Ментальная география, впрочем, не могла быть отменена в одночасье. В 1914 году центральные власти решили созвать в Санкт-Петербурге совещание губернаторов бывшего Виленского генерал-губернаторства, чтобы обсудить меры борьбы «с полонизацией Северо-Западной России» [602]. Это показывает, что, несмотря на все стремления к перекодировке, перед началом Первой мировой войны Северо-Западный край воспринимался николаевской бюрократией как регион с преобладающим польским влиянием.
Важно отметить и значение концепта Западная Русь . В исторической литературе «западнорусскостью» традиционно обозначают представителей интеллигенции, которые жили и работали в Западном крае или в Петербурге и активно продвигали идею, с одной стороны, принадлежности этой территории русскому пространству, а с другой – инакости этого края по отношению к так называемой внутренней России. Самыми яркими представителями этой группы были авторы, публиковавшие свои тексты в 1860–70‐е годы в «Вестнике Западной России», издававшемся первоначально в Киеве под названием «Вестник Юго-Западной и Западной России», а затем перенесенном в Вильну [603]. Заметную роль в этой группе играл профессор Санкт-Петербургской духовной академии Михаил Коялович. Здесь не приходится говорить о какой-то сплоченной группе, имевшей четко обозначенную идеологию. Как верно заметил М. Д. Долбилов, Коялович не издавал свои тексты в «Вестнике Западной России» [604].

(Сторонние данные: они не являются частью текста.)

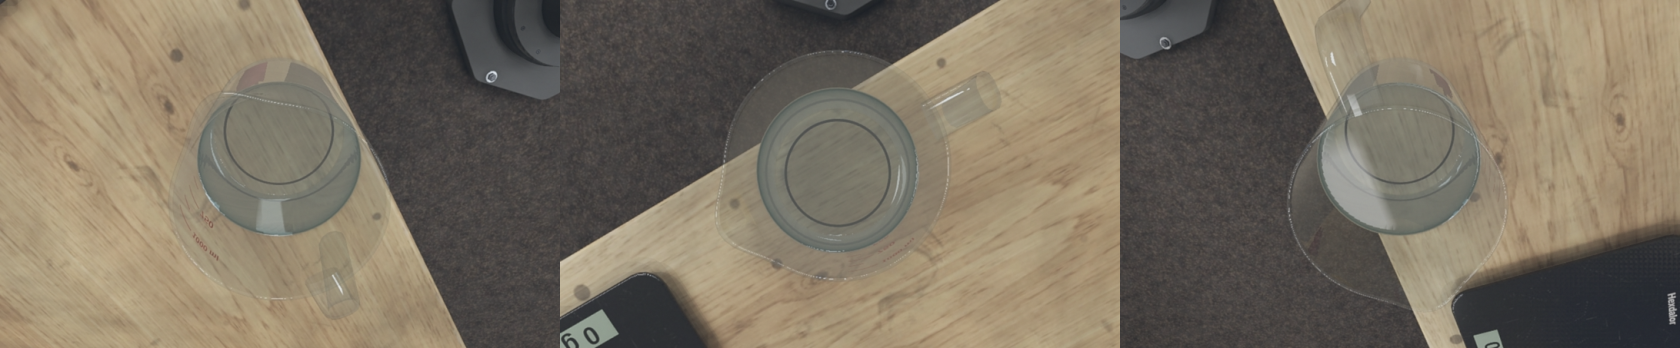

Описать концепцию региональной идентификации, оперирующую категорией «западнорусскость», сложно даже в случае одного М. Кояловича – настолько разноплановые объяснительные позиции он использует. И все же можно выделить некоторые главные элементы концепции. Сторонники западнорусскости утверждали, что Западный край, несмотря на различия между Малороссией, Белоруссией и Литвой, составляет единое целое в историческом, этнокультурном и географическом отношениях. Для сторонников этой концепции Великое княжество Литовское – это русско-литовское государство. Однако, в отличие от Н. Г. Устрялова, у М. Кояловича на первый план был выведен народ, а не элиты. В его понимании западнорусскость, по словам М. Д. Долбилова, имела и четко выраженное социальное измерение [605]. До восстания 1863–1864 годов, которое в российском дискурсе обычно называлось мятежом, некоторые сторонники этой концепции даже высказывались в пользу большего поощрения развития местных языков (малорусского, белорусского и литовского), что могло бы позволить выстроить противовес польскому влиянию. Главной заботой этой группы было выявление русскости Западного края и ограничение польского влияния как в бытовой жизни, так и в рамках артикуляции интеллектуальных нарративов. Отсюда – многочисленные публикации по историческим, этнографическим и религиозным темам. Однако в то же самое время представители этого направления подчеркивали инаковость этого края по отношению к «Восточной России» и горячо критиковали имперских чиновников, которые, проводя политику русификации, игнорировали местные особенности [606].
На мой взгляд, западнорусскость у М. Кояловича определялась через этнические и конфессиональные категории: «Западнорусская историческая жизнь есть просто жизнь народа, отстаивающего свою народность и веру и ищущаго свободного их развития» [607]. Появляющиеся иногда определения западнорусскости как категории региональной, скорее всего, вызваны потребностью указать на целостность Западного края с акцентом на категорию народ, притом что ряд этнических групп (литовцы) по конфессиональному и языковому параметрам не вписывались в концепцию триединой русской нации. Востребованность обращений к концепции западнорусскости пришлась на 1860‐е годы. В последующие десятилетия ее влияние сильно ослабло – указания на инакость Западного края могли вызвать подозрения в сепаратизме [608]. В то же время возможность восприятия концепции Западного края как «своего» в среде недоминирующих этнических групп претерпела другие метаморфозы.
ИМПЕРСКИЙ РЕГИОН И НЕДОМИНИРУЮЩИЕ ЭТНИЧЕСКИЕ ГРУППЫ
В первой половине XIX века польскоязычное дворянство Литвы все еще часто описывало пространство при помощи границ воеводств, существовавших до конца XVIII века. Именно такое деление территории использовалось в программных документах восстаний 1830–1831 и 1863–1864 годов [609]. Параллельно при описании территории имели хождения и отсылки к официальному административно-территориальному делению на губернии, введенное имперскими властями. Такое подразделение территории имело и прагматические мотивы, да и старые границы воеводств забывались.